Indianapolis: Let’s Talk Transit on Thursday Oct 20

The Indianapolis area votes this fall on a big measure that would create an effective citywide transit system, including a high-frequency grid covering the inner city and several Bus Rapid Transit Lines.  Read all about the plan here.

On October 20 I’ll be at an event called “Real Talk: Transit is On the Ballot”.  We’ll be doing an open house about the plan and I’ll also do a presentation about the big issues that are stake.

It’s 5:30-7 PM at Tindley Accelerated Schools, 3960 Meadows Drive.  Hope to see you there.

 

2 Responses to Indianapolis: Let’s Talk Transit on Thursday Oct 20

  1. MAB October 18, 2016 at 3:19 pm #

    Outstanding work, Jarrett!

  2. RussellInCincinnati October 24, 2016 at 2:44 pm #

    Jarrett’s presentation, at a small community outreach/feedback gathering in Indianapolis, was particularly impressive in three specific ways.

    First of all he made us feel that he was taking the group as seriously as he would have treated the audience at a national Ted Talk. There was no sense that he was just going through the motions with us small town/regular folks, in order to get on to some more important venue. For example he both answered all questions (even if small or off-topic), and then continued/adjusted his subsequent thoughts, in a way that showed that he was letting the questioners affect the way the presentation was going.

    Secondly, his spoken thoughts and beliefs on the important direction that Indianapolis transit could take (were Indianapolis residents to spend some money to make their bus service more frequent and effective), were as clear and economical as we have become accustomed to in his writing here on the Human Transit blog.

    Lastly he knew the limits of his role in the meeting, meaning that he did not let time get wasted by questioners leading him into topics or opinions or advocacy that would be best answered by politicians or financial experts. For example when someone asked him if the bus improvements “were worth” taxing Indianapolis households for $50 million dollars per year, he made it clear that all he wanted to show this evening is how much farther 60% of all Indianapolis residents could travel on mass transit within one hour than they can go now, if the plan went forward–the basic thing citizens and planners need to know to decide for themselves if the plan is “worthwhile.”

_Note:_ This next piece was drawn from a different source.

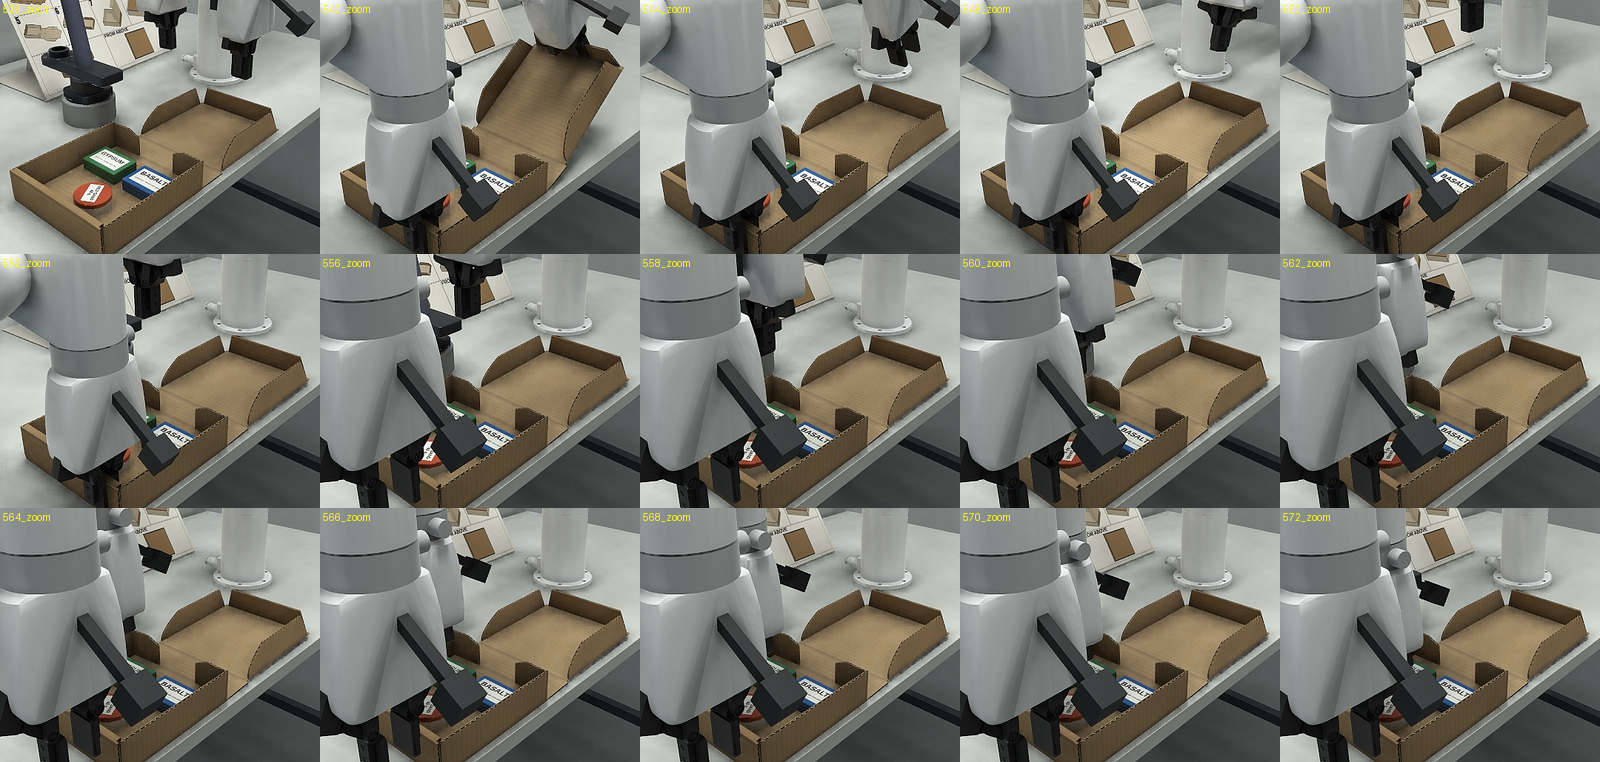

    If one was searching for negatives…perhaps Jarrett could have reminded (ahead of time) some of the other presenters at the meeting to make sure that the audience was given a super-memorable summary of the finances of the project. It wasn’t clear to me that the audience knew at their fingertips (1) how much money an average household would be laying out each of 5 years and (2) how much more matching Fed etc. money would then be flowing into the Indianapolis economy each year and (3) examples of studies showing how much money the ≈60% of Indy households within reach of the proposed system could then conceivably save in transportation costs. Such talk was not Jarrett’s job, but am looking for a nit to pick lest the reader think us reviewers are Pollyannas.